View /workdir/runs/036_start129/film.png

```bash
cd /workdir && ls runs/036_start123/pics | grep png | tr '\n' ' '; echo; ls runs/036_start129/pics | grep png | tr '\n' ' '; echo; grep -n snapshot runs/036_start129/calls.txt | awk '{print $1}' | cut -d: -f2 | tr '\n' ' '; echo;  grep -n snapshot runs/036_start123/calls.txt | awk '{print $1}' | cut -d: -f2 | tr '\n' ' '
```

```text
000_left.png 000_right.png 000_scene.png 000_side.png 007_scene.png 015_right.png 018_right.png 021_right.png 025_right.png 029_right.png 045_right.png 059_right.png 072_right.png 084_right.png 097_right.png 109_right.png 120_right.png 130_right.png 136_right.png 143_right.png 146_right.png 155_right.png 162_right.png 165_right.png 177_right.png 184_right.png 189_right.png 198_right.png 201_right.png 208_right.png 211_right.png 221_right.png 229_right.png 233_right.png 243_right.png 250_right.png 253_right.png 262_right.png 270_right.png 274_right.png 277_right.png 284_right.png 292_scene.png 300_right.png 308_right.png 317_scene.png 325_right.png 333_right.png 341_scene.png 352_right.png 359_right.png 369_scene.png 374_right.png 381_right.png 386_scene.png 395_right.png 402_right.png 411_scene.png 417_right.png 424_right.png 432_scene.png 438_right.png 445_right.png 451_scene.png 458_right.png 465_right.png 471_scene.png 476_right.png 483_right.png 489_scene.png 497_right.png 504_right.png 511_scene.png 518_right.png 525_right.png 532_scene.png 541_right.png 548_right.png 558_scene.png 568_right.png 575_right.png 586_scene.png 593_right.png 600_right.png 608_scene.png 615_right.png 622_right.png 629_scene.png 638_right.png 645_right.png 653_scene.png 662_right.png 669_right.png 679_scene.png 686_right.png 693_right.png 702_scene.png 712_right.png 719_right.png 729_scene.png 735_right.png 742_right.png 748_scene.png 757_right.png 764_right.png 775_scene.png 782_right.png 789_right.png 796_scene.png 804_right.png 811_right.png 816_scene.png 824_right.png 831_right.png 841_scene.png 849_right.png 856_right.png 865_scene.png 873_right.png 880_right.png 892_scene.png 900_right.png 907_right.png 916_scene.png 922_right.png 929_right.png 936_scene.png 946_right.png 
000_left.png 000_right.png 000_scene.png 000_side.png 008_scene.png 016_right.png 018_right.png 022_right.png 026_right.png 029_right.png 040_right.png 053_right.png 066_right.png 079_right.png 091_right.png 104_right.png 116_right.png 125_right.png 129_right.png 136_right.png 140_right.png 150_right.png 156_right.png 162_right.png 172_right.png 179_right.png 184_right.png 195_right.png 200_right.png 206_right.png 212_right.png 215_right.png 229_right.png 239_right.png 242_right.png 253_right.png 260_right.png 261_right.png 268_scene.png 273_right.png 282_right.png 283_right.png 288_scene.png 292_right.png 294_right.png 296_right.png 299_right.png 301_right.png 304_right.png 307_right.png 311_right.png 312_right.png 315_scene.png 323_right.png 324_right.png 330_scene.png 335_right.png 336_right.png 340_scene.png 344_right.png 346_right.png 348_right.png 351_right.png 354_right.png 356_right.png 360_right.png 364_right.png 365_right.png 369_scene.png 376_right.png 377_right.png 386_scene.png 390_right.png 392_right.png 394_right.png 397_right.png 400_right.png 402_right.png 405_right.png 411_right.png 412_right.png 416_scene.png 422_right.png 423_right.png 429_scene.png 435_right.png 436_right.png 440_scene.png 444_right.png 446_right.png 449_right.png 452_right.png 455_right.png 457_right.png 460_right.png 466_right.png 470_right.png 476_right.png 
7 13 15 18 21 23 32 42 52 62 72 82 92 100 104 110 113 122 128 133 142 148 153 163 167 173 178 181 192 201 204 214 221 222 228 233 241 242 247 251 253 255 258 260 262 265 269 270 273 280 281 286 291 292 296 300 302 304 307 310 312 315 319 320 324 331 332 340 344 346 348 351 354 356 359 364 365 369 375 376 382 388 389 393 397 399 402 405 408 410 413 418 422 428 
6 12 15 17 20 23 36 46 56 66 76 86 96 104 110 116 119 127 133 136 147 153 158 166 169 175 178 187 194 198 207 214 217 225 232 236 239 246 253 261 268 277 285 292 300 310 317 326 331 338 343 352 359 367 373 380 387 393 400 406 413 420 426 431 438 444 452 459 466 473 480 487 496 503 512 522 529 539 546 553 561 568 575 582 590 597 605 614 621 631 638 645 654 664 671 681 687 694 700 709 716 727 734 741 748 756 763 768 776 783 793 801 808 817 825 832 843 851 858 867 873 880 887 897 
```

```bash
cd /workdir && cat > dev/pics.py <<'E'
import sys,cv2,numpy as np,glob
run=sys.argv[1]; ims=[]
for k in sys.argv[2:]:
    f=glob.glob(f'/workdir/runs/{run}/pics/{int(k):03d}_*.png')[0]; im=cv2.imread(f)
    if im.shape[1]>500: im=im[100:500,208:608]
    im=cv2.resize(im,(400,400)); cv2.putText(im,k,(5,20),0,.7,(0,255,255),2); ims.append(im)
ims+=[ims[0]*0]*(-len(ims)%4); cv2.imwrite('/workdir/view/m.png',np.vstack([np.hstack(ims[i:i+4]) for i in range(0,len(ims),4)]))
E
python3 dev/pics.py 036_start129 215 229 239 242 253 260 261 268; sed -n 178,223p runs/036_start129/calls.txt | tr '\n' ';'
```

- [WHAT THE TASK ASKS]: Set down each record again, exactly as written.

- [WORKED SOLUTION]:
View /workdir/runs/036_start129/film.png

```bash
cd /workdir && ls runs/036_start123/pics | grep png | tr '\n' ' '; echo; ls runs/036_start129/pics | grep png | tr '\n' ' '; echo; grep -n snapshot runs/036_start129/calls.txt | awk '{print $1}' | cut -d: -f2 | tr '\n' ' '; echo;  grep -n snapshot runs/036_start123/calls.txt | awk '{print $1}' | cut -d: -f2 | tr '\n' ' '
```

```text
000_left.png 000_right.png 000_scene.png 000_side.png 007_scene.png 015_right.png 018_right.png 021_right.png 025_right.png 029_right.png 045_right.png 059_right.png 072_right.png 084_right.png 097_right.png 109_right.png 120_right.png 130_right.png 136_right.png 143_right.png 146_right.png 155_right.png 162_right.png 165_right.png 177_right.png 184_right.png 189_right.png 198_right.png 201_right.png 208_right.png 211_right.png 221_right.png 229_right.png 233_right.png 243_right.png 250_right.png 253_right.png 262_right.png 270_right.png 274_right.png 277_right.png 284_right.png 292_scene.png 300_right.png 308_right.png 317_scene.png 325_right.png 333_right.png 341_scene.png 352_right.png 359_right.png 369_scene.png 374_right.png 381_right.png 386_scene.png 395_right.png 402_right.png 411_scene.png 417_right.png 424_right.png 432_scene.png 438_right.png 445_right.png 451_scene.png 458_right.png 465_right.png 471_scene.png 476_right.png 483_right.png 489_scene.png 497_right.png 504_right.png 511_scene.png 518_right.png 525_right.png 532_scene.png 541_right.png 548_right.png 558_scene.png 568_right.png 575_right.png 586_scene.png 593_right.png 600_right.png 608_scene.png 615_right.png 622_right.png 629_scene.png 638_right.png 645_right.png 653_scene.png 662_right.png 669_right.png 679_scene.png 686_right.png 693_right.png 702_scene.png 712_right.png 719_right.png 729_scene.png 735_right.png 742_right.png 748_scene.png 757_right.png 764_right.png 775_scene.png 782_right.png 789_right.png 796_scene.png 804_right.png 811_right.png 816_scene.png 824_right.png 831_right.png 841_scene.png 849_right.png 856_right.png 865_scene.png 873_right.png 880_right.png 892_scene.png 900_right.png 907_right.png 916_scene.png 922_right.png 929_right.png 936_scene.png 946_right.png 
000_left.png 000_right.png 000_scene.png 000_side.png 008_scene.png 016_right.png 018_right.png 022_right.png 026_right.png 029_right.png 040_right.png 053_right.png 066_right.png 079_right.png 091_right.png 104_right.png 116_right.png 125_right.png 129_right.png 136_right.png 140_right.png 150_right.png 156_right.png 162_right.png 172_right.png 179_right.png 184_right.png 195_right.png 200_right.png 206_right.png 212_right.png 215_right.png 229_right.png 239_right.png 242_right.png 253_right.png 260_right.png 261_right.png 268_scene.png 273_right.png 282_right.png 283_right.png 288_scene.png 292_right.png 294_right.png 296_right.png 299_right.png 301_right.png 304_right.png 307_right.png 311_right.png 312_right.png 315_scene.png 323_right.png 324_right.png 330_scene.png 335_right.png 336_right.png 340_scene.png 344_right.png 346_right.png 348_right.png 351_right.png 354_right.png 356_right.png 360_right.png 364_right.png 365_right.png 369_scene.png 376_right.png 377_right.png 386_scene.png 390_right.png 392_right.png 394_right.png 397_right.png 400_right.png 402_right.png 405_right.png 411_right.png 412_right.png 416_scene.png 422_right.png 423_right.png 429_scene.png 435_right.png 436_right.png 440_scene.png 444_right.png 446_right.png 449_right.png 452_right.png 455_right.png 457_right.png 460_right.png 466_right.png 470_right.png 476_right.png 
7 13 15 18 21 23 32 42 52 62 72 82 92 100 104 110 113 122 128 133 142 148 153 163 167 173 178 181 192 201 204 214 221 222 228 233 241 242 247 251 253 255 258 260 262 265 269 270 273 280 281 286 291 292 296 300 302 304 307 310 312 315 319 320 324 331 332 340 344 346 348 351 354 356 359 364 365 369 375 376 382 388 389 393 397 399 402 405 408 410 413 418 422 428 
6 12 15 17 20 23 36 46 56 66 76 86 96 104 110 116 119 127 133 136 147 153 158 166 169 175 178 187 194 198 207 214 217 225 232 236 239 246 253 261 268 277 285 292 300 310 317 326 331 338 343 352 359 367 373 380 387 393 400 406 413 420 426 431 438 444 452 459 466 473 480 487 496 503 512 522 529 539 546 553 561 568 575 582 590 597 605 614 621 631 638 645 654 664 671 681 687 694 700 709 716 727 734 741 748 756 763 768 776 783 793 801 808 817 825 832 843 851 858 867 873 880 887 897 
```

```bash
cd /workdir && cat > dev/pics.py <<'E'
import sys,cv2,numpy as np,glob
run=sys.argv[1]; ims=[]
for k in sys.argv[2:]:
    f=glob.glob(f'/workdir/runs/{run}/pics/{int(k):03d}_*.png')[0]; im=cv2.imread(f)
    if im.shape[1]>500: im=im[100:500,208:608]
    im=cv2.resize(im,(400,400)); cv2.putText(im,k,(5,20),0,.7,(0,255,255),2); ims.append(im)
ims+=[ims[0]*0]*(-len(ims)%4); cv2.imwrite('/workdir/view/m.png',np.vstack([np.hstack(ims[i:i+4]) for i in range(0,len(ims),4)]))
E
python3 dev/pics.py 036_start129 215 229 239 242 253 260 261 268; sed -n 178,223p runs/036_start129/calls.txt | tr '\n' ';'
```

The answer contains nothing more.